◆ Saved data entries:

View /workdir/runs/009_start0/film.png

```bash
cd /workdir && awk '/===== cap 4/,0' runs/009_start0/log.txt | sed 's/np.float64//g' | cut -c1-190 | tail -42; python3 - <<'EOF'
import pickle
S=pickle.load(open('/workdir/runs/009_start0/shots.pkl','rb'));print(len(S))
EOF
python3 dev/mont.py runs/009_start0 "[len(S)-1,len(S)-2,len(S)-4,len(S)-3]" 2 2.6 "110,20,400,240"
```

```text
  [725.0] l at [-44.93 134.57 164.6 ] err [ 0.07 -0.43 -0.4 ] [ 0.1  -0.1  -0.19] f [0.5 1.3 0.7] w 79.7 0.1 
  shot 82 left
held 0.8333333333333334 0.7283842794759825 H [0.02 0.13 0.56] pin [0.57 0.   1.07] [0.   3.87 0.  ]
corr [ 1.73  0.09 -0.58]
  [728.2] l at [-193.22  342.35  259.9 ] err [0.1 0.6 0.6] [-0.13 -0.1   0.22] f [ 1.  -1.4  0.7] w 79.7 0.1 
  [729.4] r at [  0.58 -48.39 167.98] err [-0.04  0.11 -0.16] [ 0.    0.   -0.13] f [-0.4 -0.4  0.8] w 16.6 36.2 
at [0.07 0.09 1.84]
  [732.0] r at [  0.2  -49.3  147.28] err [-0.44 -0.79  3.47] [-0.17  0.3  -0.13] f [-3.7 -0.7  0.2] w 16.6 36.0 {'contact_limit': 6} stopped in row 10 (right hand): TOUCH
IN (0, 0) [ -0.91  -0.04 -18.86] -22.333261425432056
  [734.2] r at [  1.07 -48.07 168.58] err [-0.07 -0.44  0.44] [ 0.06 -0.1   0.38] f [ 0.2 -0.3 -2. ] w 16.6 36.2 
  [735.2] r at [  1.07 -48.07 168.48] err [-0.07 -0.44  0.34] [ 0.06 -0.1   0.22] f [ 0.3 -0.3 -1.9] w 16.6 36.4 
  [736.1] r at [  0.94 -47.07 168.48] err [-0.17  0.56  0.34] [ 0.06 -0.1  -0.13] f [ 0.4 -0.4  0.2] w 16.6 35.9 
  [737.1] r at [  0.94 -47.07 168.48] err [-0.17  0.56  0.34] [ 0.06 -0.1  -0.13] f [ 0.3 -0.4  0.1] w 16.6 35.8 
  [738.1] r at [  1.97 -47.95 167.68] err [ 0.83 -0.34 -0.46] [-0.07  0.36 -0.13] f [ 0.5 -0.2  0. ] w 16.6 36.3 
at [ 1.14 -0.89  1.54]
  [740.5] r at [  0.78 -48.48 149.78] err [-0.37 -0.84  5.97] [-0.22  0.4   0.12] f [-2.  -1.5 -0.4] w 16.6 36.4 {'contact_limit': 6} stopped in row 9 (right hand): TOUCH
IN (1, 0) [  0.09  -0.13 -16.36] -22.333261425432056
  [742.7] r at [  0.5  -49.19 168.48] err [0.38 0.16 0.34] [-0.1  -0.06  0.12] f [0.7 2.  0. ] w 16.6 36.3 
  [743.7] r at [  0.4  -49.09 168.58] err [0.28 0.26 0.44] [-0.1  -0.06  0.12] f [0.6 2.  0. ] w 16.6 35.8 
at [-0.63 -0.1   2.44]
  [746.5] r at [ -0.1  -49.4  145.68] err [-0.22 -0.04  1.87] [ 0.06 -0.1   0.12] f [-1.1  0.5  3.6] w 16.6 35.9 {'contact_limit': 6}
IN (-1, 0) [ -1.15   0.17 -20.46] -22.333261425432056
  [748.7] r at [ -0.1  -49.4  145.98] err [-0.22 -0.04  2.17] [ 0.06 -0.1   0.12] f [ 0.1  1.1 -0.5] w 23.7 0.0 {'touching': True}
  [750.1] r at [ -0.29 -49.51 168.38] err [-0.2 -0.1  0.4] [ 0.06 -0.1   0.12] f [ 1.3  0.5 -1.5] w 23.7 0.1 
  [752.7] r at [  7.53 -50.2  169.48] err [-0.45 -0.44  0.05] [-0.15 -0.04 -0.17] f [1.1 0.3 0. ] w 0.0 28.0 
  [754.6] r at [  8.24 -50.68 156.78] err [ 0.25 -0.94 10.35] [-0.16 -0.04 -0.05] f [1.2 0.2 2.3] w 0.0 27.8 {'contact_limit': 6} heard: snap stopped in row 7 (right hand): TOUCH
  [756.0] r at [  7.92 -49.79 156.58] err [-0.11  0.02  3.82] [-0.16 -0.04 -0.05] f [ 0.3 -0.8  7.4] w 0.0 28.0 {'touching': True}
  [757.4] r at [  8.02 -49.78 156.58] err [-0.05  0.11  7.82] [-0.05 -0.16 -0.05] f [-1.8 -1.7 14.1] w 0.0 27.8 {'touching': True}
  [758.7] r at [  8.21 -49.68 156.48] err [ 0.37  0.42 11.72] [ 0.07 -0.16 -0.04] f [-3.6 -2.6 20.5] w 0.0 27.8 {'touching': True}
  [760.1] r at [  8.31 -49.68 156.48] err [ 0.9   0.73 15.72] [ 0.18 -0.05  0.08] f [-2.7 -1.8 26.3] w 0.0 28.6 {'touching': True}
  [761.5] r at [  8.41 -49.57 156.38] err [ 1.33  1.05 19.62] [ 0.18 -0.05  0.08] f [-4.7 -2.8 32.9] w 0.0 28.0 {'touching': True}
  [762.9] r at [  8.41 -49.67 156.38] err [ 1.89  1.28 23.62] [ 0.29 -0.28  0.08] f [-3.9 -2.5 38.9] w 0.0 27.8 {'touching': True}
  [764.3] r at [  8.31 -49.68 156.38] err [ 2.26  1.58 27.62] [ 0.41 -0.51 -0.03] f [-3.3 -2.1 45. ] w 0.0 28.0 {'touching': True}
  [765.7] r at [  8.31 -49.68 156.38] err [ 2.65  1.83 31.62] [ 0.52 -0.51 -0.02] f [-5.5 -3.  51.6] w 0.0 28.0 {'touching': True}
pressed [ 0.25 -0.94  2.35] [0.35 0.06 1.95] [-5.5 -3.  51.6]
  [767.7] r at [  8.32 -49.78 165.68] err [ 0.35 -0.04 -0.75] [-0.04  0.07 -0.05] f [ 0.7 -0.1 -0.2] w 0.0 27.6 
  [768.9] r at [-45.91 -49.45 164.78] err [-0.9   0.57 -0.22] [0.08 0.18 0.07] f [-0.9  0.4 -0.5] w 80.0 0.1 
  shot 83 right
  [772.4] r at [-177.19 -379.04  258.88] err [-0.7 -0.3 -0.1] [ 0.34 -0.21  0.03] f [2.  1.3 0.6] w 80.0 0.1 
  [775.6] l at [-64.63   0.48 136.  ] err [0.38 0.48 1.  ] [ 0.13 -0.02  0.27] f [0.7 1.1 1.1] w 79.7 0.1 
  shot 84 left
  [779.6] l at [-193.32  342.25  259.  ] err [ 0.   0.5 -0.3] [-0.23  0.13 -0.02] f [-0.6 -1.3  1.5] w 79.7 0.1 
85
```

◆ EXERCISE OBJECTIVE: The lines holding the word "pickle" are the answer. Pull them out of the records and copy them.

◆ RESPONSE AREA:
import pickle
S=pickle.load(open('/workdir/runs/009_start0/shots.pkl','rb'));print(len(S))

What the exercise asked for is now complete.